Tampa Bay is also full of mobile homes — more than 100,000 across Pinellas, Pasco, Hillsborough and Hernando. Even with improved durability (the result of Hurricane Andrew, which left chewed-up double-wides strewn across South Florida) such structures are often broken up by cyclones and tossed about like autumn leaves in the wind. A 2013 state analysis found that there were more than 850,000 mobile homes in Florida.
Building stronger, more expensive structures is not always the best way to mitigate financial loss, according to Watson, who has worked in hazard modeling since 1989 and has advised a panel that seeks to ensure Florida adequately assesses its risks from hurricane damage. For instance, he said, the destruction of a modest, older home along the water still costs less than repairing a million-dollar mansion that is damaged 25 percent.

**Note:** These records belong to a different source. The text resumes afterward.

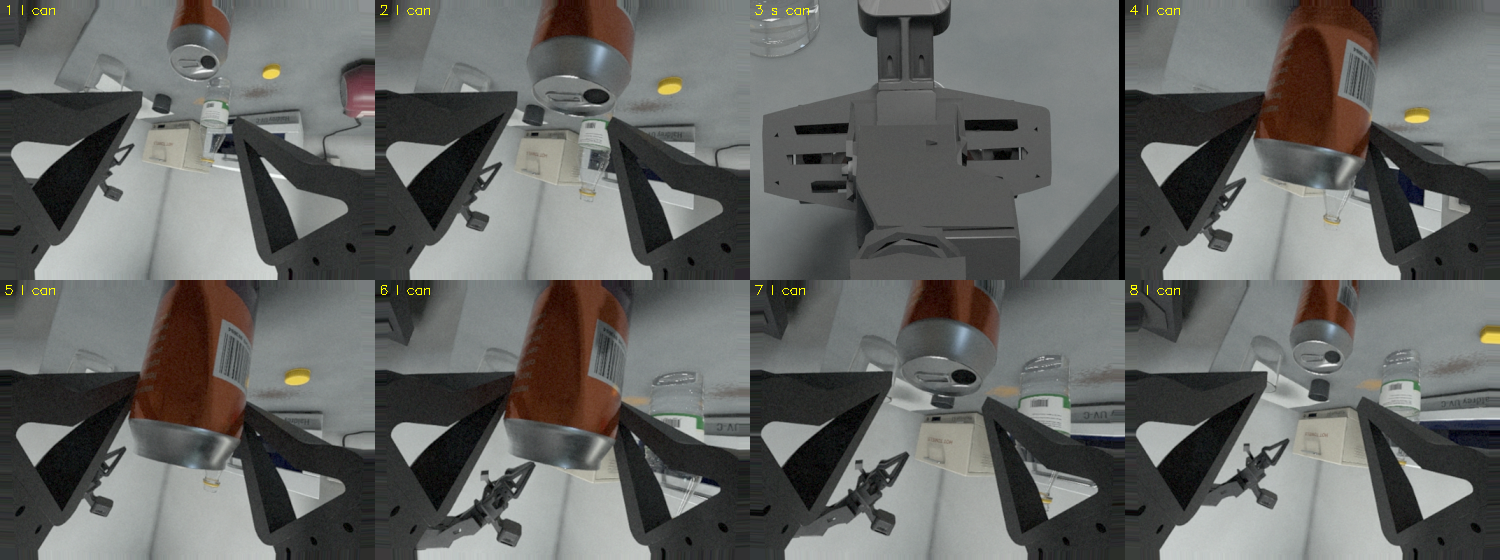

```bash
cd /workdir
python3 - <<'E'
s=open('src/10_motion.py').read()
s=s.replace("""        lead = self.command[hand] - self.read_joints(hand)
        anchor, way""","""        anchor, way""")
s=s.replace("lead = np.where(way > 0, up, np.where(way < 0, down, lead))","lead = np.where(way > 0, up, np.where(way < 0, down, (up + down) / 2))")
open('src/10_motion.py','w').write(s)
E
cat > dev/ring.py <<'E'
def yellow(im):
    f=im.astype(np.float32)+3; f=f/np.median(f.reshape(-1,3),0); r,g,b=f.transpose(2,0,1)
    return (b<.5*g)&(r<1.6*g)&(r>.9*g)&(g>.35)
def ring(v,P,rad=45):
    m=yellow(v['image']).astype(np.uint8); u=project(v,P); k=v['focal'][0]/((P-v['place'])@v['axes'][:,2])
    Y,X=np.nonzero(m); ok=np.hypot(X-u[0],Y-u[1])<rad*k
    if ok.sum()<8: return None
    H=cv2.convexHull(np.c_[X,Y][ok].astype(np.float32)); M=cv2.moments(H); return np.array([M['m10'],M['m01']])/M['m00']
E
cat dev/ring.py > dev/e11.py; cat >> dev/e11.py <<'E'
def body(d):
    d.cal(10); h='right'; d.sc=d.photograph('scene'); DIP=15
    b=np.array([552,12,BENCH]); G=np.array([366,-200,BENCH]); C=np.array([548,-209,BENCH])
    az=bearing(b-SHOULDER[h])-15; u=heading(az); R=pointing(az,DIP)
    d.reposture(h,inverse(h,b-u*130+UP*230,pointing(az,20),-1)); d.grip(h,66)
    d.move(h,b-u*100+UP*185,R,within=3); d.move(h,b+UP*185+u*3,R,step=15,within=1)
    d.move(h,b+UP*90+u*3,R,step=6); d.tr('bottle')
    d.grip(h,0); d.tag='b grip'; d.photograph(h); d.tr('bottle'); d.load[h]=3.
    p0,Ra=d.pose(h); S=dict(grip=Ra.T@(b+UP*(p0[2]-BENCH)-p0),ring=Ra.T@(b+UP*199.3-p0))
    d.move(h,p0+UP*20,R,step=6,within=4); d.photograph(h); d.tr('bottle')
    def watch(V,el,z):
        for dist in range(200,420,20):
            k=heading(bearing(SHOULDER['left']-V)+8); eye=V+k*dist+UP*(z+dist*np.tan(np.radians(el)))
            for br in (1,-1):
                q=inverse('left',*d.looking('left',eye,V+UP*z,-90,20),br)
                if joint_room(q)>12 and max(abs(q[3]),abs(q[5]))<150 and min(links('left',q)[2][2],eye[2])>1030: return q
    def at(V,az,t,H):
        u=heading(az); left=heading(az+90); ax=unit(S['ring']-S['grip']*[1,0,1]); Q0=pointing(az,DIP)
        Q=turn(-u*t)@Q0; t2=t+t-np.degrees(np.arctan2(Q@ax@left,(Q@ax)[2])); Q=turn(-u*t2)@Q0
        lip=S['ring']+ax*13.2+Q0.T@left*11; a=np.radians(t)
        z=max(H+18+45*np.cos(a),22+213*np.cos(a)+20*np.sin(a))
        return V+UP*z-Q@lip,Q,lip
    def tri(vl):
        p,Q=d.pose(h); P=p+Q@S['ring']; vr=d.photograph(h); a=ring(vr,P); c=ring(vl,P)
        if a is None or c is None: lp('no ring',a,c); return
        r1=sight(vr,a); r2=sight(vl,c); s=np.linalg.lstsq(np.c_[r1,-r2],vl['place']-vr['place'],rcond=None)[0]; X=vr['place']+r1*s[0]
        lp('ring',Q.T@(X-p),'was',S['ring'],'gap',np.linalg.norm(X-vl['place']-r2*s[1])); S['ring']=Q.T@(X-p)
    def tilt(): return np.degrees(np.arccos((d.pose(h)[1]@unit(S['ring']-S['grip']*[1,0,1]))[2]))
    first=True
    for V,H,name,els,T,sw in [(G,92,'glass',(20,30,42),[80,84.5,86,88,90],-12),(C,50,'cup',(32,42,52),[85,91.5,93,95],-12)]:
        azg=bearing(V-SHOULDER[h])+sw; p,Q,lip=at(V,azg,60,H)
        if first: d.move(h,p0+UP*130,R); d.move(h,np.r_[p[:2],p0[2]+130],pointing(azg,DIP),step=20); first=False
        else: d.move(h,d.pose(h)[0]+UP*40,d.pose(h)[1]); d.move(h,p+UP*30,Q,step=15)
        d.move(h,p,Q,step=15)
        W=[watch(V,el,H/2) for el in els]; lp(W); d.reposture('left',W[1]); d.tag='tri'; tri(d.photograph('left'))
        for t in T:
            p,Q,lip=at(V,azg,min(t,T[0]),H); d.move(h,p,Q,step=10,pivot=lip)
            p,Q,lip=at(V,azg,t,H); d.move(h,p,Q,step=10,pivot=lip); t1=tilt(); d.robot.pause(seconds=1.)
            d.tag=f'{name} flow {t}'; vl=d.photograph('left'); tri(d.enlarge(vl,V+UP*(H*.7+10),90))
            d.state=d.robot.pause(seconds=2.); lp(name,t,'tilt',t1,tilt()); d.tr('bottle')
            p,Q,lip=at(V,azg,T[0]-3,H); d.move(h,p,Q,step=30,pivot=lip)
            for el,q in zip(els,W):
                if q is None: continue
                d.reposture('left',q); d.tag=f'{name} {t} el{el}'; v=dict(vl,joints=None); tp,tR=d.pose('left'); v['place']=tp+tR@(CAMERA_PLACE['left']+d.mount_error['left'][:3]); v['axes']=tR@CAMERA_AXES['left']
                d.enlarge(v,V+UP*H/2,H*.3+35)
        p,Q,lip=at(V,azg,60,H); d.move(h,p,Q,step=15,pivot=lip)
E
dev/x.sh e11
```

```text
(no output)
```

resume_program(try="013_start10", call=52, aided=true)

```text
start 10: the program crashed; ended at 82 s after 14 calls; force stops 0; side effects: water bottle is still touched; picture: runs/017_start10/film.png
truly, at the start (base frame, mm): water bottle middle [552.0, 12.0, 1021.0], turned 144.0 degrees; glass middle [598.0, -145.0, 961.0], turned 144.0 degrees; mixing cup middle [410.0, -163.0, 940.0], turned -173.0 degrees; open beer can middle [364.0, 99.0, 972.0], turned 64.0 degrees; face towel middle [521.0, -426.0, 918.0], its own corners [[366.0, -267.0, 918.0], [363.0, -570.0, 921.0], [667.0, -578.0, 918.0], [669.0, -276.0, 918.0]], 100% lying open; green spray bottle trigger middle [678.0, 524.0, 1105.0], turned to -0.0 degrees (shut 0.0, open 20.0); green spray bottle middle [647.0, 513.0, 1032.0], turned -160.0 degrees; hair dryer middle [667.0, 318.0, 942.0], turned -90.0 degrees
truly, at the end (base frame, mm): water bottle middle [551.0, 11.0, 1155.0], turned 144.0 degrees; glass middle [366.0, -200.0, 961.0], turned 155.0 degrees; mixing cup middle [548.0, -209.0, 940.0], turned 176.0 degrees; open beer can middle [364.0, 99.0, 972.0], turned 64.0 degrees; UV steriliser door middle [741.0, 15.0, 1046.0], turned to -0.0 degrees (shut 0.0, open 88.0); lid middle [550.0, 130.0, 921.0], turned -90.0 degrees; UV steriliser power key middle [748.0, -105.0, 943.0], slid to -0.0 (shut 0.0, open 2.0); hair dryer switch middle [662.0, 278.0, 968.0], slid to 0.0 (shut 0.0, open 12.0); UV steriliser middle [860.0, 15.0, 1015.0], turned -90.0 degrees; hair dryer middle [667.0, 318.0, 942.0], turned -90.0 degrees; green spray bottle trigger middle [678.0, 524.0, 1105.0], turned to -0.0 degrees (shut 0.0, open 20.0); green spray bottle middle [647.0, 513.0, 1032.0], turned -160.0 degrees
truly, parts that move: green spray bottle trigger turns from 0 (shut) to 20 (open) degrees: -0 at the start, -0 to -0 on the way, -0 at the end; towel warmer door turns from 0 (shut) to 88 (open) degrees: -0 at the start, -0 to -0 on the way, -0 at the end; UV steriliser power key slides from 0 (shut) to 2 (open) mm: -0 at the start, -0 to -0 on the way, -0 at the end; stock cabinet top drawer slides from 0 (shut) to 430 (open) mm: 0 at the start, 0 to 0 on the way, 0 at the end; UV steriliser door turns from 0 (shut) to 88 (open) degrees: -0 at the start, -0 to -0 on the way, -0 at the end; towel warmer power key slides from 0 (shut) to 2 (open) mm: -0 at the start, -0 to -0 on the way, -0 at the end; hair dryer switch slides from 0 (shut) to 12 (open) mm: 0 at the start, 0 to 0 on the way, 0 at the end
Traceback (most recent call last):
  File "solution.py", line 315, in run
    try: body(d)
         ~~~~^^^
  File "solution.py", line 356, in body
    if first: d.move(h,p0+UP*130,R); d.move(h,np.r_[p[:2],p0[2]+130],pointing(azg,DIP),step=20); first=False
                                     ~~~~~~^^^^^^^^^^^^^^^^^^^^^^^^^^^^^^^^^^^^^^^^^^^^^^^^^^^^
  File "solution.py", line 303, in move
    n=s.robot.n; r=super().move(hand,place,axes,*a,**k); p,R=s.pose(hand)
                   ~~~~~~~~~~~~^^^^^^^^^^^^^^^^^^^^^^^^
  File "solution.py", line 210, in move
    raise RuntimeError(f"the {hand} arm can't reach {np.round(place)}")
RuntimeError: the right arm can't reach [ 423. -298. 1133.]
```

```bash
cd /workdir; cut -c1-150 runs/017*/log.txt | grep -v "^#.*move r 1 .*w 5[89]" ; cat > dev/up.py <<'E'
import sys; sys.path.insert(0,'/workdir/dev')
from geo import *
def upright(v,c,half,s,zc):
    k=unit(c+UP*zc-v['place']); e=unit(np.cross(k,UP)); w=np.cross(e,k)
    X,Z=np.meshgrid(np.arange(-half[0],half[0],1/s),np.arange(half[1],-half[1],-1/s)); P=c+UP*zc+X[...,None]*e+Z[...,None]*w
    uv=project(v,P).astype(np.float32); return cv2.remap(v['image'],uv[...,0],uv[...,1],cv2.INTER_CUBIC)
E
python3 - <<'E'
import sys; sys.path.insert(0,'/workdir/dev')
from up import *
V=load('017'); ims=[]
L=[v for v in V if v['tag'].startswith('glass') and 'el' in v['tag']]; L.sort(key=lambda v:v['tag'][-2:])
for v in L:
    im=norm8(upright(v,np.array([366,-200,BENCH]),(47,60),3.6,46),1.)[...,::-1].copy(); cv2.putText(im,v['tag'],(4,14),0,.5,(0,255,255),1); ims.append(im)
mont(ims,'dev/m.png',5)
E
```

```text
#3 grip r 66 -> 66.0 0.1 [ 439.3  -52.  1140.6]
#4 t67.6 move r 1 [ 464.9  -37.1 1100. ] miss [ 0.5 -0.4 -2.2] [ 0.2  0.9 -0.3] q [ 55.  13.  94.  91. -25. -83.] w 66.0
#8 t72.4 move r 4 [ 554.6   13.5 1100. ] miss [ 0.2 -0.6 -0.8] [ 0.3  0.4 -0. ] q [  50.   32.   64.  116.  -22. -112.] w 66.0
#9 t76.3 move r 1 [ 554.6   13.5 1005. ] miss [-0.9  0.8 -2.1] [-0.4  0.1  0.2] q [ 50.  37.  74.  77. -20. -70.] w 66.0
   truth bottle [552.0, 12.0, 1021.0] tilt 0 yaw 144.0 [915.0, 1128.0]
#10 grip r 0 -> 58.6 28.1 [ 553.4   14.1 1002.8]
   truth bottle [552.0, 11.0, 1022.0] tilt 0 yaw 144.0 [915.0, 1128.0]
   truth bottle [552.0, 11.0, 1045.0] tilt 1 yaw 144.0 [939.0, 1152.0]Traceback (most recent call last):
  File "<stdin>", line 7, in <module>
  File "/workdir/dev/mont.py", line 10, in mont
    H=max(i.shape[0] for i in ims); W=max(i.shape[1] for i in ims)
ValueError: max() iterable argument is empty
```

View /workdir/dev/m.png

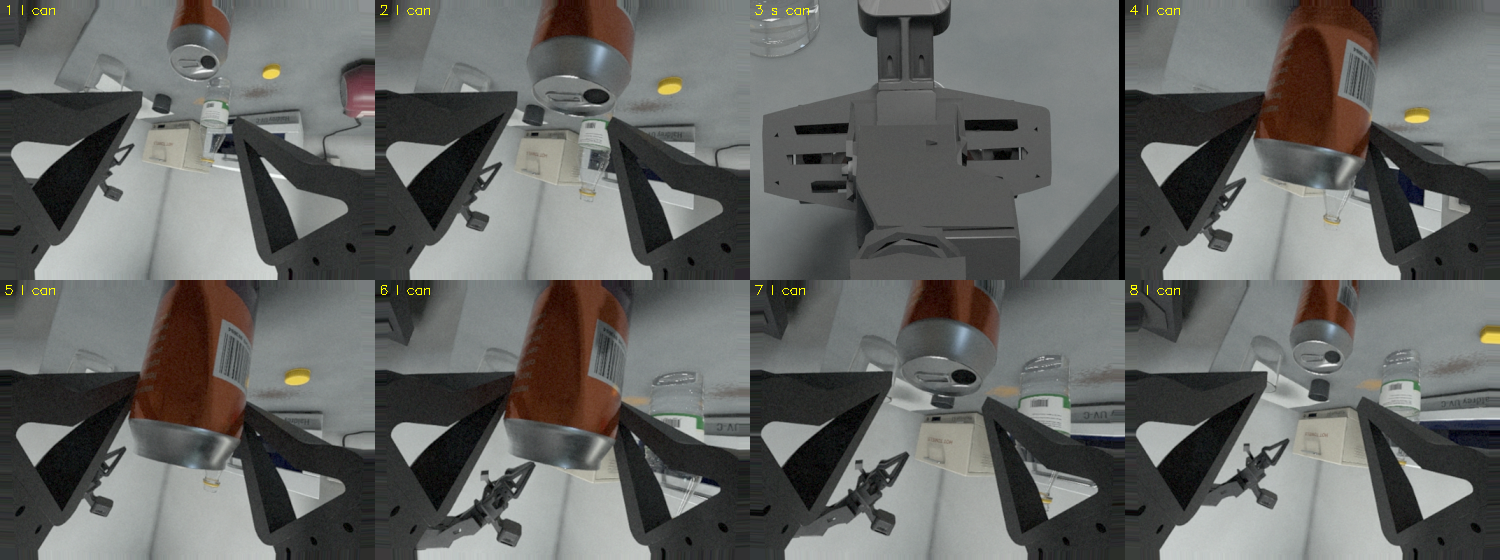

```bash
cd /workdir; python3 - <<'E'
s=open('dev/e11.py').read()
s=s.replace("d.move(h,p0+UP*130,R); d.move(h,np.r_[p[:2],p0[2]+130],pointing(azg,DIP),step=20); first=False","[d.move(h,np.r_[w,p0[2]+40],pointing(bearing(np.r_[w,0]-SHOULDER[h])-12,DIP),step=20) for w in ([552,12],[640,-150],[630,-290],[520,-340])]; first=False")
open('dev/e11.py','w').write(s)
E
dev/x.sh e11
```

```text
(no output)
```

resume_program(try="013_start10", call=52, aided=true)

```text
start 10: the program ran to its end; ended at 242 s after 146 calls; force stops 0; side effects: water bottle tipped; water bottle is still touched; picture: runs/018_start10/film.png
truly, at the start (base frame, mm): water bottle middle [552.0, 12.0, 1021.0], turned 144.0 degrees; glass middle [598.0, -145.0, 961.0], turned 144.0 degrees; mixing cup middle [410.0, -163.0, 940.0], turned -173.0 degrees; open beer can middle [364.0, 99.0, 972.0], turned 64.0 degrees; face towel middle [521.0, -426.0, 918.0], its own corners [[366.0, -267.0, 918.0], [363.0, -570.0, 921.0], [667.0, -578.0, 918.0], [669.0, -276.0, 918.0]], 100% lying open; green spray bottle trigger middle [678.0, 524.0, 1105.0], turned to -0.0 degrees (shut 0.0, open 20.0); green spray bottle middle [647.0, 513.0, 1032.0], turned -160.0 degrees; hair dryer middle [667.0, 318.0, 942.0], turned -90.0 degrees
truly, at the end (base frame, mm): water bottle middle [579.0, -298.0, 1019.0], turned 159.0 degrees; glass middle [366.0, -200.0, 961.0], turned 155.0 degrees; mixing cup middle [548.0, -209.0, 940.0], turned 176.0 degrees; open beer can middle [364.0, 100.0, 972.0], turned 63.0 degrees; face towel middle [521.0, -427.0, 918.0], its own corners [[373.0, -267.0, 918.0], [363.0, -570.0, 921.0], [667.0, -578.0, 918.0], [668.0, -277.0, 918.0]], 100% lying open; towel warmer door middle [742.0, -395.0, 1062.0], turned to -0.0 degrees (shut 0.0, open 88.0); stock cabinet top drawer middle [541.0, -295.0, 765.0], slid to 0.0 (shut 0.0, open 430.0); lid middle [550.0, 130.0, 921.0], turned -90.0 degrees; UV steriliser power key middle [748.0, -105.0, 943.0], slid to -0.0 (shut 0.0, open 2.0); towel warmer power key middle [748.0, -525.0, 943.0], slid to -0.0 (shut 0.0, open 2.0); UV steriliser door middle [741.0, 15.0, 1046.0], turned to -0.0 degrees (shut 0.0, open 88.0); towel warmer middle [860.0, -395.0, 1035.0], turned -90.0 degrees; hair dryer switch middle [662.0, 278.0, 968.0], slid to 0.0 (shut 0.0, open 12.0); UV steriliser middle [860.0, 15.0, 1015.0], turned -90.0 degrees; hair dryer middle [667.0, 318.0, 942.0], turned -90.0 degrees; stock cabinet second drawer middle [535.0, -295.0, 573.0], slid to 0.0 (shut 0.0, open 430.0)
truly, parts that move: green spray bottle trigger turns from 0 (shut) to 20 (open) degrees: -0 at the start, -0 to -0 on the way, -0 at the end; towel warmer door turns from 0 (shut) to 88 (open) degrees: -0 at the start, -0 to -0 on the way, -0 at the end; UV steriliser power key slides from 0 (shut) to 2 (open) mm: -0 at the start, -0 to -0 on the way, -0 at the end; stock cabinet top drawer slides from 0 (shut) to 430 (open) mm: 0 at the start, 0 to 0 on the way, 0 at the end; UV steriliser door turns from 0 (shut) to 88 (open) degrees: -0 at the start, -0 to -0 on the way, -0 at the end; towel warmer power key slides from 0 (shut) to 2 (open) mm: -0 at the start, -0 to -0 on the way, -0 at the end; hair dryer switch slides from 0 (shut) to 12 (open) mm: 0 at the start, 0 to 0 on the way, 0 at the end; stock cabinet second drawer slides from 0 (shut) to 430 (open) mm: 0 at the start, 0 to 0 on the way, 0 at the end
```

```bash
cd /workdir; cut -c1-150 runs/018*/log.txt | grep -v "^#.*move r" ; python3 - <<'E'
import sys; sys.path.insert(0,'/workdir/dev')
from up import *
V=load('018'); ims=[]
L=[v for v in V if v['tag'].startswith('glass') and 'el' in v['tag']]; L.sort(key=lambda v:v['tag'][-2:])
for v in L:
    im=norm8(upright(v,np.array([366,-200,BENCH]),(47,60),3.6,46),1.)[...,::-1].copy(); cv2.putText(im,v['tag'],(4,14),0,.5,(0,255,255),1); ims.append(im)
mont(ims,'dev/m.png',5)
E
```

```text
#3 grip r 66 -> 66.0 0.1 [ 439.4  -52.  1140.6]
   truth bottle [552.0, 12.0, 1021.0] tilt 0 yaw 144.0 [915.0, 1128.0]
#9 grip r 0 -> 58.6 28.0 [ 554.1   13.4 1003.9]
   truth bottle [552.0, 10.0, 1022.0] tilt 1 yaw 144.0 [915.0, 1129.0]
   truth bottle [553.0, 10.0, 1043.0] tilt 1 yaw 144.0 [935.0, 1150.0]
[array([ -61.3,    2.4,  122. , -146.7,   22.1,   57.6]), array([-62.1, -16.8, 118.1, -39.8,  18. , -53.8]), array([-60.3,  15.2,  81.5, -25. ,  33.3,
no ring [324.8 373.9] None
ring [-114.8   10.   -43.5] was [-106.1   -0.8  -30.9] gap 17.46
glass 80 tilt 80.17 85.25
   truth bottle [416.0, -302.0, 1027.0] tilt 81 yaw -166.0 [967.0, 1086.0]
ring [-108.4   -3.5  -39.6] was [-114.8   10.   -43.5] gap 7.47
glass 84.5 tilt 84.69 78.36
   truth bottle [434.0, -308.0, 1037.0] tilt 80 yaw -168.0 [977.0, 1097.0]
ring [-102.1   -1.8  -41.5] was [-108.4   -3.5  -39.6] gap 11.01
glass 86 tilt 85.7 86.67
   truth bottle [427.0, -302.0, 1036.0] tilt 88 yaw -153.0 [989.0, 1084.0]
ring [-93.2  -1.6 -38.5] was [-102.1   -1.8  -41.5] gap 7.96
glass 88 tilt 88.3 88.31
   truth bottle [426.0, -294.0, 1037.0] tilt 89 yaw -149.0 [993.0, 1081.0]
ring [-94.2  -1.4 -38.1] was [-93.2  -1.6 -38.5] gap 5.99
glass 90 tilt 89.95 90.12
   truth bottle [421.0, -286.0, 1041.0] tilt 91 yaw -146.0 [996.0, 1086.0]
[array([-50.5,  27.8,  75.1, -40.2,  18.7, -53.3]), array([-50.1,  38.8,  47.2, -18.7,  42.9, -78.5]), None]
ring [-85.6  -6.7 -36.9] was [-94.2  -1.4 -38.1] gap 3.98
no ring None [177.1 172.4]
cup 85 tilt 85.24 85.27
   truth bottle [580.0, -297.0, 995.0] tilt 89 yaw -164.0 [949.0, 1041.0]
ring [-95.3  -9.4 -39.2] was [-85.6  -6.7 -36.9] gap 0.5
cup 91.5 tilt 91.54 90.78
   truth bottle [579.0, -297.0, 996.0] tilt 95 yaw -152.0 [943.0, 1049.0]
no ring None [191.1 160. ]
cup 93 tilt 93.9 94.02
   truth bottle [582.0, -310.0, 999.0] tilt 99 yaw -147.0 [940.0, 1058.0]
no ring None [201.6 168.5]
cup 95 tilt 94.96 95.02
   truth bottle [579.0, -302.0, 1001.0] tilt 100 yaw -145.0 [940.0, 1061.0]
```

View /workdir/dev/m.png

A more pragmatic view, he said, would be to assume that "if something is on the coast, it's going to get knocked down."
Wind, then water
After a hurricane, when the wind dies down, the water begins to rise. In Tampa Bay especially, storm surge poses a significant threat. If a strong hurricane hit, 20 feet of water could rush into downtown Tampa, flooding miles of land and pulling splintered homes out to sea when it receded.
"We can make things safer from the wind," said Harold Wanless, a geology professor at the University of Miami, but "there is so little you can do to make something safer from the storm surge. The risk is just huge."
Miami-Dade County is arguably the most vulnerable. If a Category 4 storm hit Miami, damage might exceed $125 billion, said Dennis Feltgen, spokesman for the National Hurricane Center.
Part of that expense is due to the gush of shoreline construction, which has carried on undaunted even as high tides routinely encroach, a frequent reminder of rising seas.
Interlaced with all the danger is the nation's flood insurance problem. Rates in recent years rose when federal subsidies were removed because of billions of dollars in debt looming over the National Flood Insurance Program. But after public outcry, Congress has delayed some of the steepest increases.
The flood insurance program is managed by the Federal Emergency Management Agency, which is itself wallowing in debt so great that a report last year said FEMA could pay only interest on what it owes.
Christian Cámara, director of the free market R Street Institute in Florida, said subsidized flood insurance has exacerbated the coastal population crunch, too.
"When you have subsidized insurance rates, especially in the high-risk areas, it encourages irresponsible and risky development," he said.
Cámara said Citizens Property Insurance, Florida's insurer of last resort when disaster strikes, has bolstered its coffers during the decadelong hurricane drought. Part of that leveling out, though, is the result of Citizens dishing off customers to small and unproven insurers.
If a hurricane struck today, Cámara said, Citizens would likely cover all claims, but be depleted for the next storm. Longtime residents need only remember the four hurricanes of 2004 to be worried.
Geological specialists say the threat is only going to get worse as Florida continues to grow and the forces of climate change take hold. Many experts expect feet of additional seawater to encroach and swallow parts of the developed coast within decades.
A hurricane will almost certainly come much sooner.